How the beasts of prog-rock went extinct

Few genres of popular music were more omnipresent in their heyday, yet more neglected today, than progressive rock. In the 1970s, dinosaurs roamed the earth: Genesis, Yes, King Crimson, Emerson Lake & Palmer and myriad smaller acts strode through concert halls and the music charts, big beasts staging elaborately theatrical concerts featuring long songs with fantastical imagery over virtuosic command of the band’s instruments.

And then, just like the dinosaurs, the great progressive rock bands either died out or underwent a forced evolution in order to survive beyond the mass-extinction event known as the Punk Revolution.

This era — an era when Genesis’ Peter Gabriel could dance around onstage kicking his heels, dressed like a flower, while audiences and critics alike ate it up rapturously — seems both improbable and faintly ridiculous from our modern-day factory-pop vantage point.

But it all happened.

It’s a tale well told in the new book by Washington Post reporter David Weigel: “The Show That Never Ends — The Rise and Fall of Prog Rock” (out Tuesday). Weigel has a journalist’s eye for the well-chosen anecdote as well as a lifelong fan’s mastery of the music, facts and arcana of the genre.

Both the “rise and fall,” as Weigel aptly describes, were steep. At its mid-’70s peak, progressive rock was as commercially formidable a music genre as any other.

And yet so much of it turned out to be culturally evanescent: To name but one example, Emerson, Lake & Palmer sold out stadiums all across the United States with a musical program comprised almost entirely of songs longer than 10 minutes at a stab, each featuring complicated chord changes, multiple shifts of tone and tempo, tricky meters and blindingly virtuoso musicianship.

ELP headlined a festival in 1974 where they played to nearly half a million fans. Today? They’re treated as an (unfairly maligned) afterthought to our shared cultural narrative of ’70s popular music. Another example: Mike Oldfield’s purely instrumental “Tubular Bells” was one of the biggest-selling records of the entire decade; now it’s a footnote, remembered if at all as “that album with the Exorcist theme music.” But in its era it was as pervasive as anything by Wings or the Rolling Stones, and arguably superior to all but the best work of either.

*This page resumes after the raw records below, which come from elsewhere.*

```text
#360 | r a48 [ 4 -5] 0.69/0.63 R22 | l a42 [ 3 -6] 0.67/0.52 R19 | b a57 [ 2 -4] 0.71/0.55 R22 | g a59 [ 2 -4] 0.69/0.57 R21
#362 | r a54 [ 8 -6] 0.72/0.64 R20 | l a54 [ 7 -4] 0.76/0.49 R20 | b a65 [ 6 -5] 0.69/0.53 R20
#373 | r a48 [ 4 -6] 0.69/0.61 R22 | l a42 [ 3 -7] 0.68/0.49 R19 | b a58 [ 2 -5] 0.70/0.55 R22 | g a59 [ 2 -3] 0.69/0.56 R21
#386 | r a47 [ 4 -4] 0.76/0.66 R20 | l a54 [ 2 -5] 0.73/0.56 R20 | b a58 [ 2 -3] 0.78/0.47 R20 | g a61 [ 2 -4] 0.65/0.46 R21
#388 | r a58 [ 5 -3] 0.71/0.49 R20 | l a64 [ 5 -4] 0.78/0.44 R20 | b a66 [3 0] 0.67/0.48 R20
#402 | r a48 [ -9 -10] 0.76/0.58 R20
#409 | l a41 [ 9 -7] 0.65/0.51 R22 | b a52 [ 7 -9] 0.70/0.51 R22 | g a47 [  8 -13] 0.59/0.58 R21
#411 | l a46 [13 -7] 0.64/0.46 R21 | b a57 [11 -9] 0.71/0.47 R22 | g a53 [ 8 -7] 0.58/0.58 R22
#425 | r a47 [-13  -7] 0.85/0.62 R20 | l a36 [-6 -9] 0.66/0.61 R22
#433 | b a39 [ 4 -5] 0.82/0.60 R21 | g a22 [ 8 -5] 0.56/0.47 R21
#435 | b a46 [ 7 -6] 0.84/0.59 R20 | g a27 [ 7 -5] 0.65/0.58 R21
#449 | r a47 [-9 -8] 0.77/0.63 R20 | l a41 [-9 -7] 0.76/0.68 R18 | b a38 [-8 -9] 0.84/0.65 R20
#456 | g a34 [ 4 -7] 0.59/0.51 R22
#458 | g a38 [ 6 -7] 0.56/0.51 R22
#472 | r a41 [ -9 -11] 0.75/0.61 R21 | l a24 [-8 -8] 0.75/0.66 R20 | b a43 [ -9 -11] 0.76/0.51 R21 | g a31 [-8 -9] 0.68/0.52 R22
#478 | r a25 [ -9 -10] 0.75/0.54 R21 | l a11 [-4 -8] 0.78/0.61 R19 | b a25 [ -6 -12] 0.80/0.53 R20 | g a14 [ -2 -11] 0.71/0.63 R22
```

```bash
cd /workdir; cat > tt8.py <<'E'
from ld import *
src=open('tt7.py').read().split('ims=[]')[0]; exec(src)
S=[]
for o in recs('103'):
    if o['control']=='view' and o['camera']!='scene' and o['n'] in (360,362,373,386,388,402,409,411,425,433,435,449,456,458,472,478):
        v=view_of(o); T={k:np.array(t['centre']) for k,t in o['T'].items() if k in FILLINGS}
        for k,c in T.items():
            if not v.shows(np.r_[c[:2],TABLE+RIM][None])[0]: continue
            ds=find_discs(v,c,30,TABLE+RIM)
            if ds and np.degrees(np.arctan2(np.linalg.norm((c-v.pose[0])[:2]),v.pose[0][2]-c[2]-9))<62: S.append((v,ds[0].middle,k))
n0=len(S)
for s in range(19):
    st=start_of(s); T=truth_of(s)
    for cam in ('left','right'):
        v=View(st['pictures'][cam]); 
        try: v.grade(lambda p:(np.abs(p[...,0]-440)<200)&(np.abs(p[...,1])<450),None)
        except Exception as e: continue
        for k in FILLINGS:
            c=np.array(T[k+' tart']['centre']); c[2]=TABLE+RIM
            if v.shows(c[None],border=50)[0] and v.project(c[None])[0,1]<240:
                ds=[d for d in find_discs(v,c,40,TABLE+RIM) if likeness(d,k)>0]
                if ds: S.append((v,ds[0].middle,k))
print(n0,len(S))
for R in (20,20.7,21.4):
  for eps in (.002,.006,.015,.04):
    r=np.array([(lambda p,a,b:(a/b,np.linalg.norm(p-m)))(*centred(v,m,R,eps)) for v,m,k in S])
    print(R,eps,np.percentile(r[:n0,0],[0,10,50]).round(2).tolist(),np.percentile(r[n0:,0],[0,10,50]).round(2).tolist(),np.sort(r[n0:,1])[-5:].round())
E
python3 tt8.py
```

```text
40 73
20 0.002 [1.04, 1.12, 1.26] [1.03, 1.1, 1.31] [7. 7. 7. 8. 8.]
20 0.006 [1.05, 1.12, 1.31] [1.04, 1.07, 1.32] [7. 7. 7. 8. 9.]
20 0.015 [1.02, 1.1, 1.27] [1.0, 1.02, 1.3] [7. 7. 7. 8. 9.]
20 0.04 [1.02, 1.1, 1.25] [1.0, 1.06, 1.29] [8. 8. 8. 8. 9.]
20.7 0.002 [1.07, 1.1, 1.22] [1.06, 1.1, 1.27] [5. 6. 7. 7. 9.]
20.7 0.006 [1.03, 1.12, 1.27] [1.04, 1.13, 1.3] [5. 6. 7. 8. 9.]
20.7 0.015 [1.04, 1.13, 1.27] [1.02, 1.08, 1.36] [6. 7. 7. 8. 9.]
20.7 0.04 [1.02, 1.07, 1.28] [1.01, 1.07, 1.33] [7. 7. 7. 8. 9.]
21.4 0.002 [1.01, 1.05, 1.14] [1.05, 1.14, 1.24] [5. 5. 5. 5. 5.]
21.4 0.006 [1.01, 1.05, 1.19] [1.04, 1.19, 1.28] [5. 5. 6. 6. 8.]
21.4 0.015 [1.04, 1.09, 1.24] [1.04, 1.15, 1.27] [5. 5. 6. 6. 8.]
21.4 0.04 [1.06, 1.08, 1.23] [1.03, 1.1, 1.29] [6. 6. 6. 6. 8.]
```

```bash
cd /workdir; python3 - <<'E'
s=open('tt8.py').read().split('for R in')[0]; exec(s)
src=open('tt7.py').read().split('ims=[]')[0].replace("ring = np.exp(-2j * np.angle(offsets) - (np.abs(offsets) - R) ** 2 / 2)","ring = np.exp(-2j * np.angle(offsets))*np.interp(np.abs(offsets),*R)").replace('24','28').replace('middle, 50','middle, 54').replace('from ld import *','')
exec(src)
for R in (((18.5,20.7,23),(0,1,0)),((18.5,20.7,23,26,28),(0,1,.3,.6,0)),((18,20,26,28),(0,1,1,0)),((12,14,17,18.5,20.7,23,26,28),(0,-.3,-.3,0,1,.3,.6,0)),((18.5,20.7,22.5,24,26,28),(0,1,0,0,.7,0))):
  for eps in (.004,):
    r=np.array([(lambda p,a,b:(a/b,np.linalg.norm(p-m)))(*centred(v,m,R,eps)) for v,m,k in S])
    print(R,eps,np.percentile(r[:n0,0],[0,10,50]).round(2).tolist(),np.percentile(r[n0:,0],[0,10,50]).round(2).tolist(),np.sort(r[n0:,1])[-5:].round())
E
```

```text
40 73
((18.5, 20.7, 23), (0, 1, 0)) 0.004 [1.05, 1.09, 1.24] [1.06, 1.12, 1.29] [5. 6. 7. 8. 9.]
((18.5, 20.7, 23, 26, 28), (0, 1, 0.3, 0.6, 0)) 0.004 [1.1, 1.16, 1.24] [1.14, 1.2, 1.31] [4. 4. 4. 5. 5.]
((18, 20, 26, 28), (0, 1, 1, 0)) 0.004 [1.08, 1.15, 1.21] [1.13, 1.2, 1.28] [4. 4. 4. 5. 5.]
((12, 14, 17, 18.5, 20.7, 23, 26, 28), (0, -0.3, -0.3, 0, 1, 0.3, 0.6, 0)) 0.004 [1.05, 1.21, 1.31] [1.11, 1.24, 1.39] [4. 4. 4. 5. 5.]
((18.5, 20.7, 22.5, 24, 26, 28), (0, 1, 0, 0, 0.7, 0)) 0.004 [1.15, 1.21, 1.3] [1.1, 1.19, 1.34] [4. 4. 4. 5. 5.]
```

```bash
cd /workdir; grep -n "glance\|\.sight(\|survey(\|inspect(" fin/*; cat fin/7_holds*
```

So why did it die off — in such a final way? Even disco — the other great musical victim of cultural backlash in the ’70s — survived undercover into the ’80s, its basic principles transmuted into R&B and the newer genres of club and house music. But progressive rock did not: it’s been reduced to either a nostalgia proposition, or the province of resolutely uncool niche acts whose fan bases consist primarily of awkward young men with fascinating facial hair.

Weigel’s unstated thesis is that the music itself was not to blame, and it is impossible to disagree. Prog’s worst excesses (think billowing smoke machines, 30-minute faux-sonatas, self-indulgent faeries-and-sorcerers thematics, etc.) were dire, to be sure.

But the best prog — for example, Jethro Tull’s “Thick As A Brick,” Soft Machine’s “Third,” Genesis’s “Selling England By The Pound,” Yes’s “Close To The Edge” — remains some of the most transcendent music recorded during the rock era.

Instead, prog was a victim of three things: shifting cultural tastes, the increasingly brutal economics of the record industry and its own creative exhaustion. The strongest criticism that can be mounted against Weigel’s account relates to the last of these: He makes little attempt to reckon on a grander scale with what “progressive” music really was or is, beyond acknowledging its primarily European (and specifically British) sensibility.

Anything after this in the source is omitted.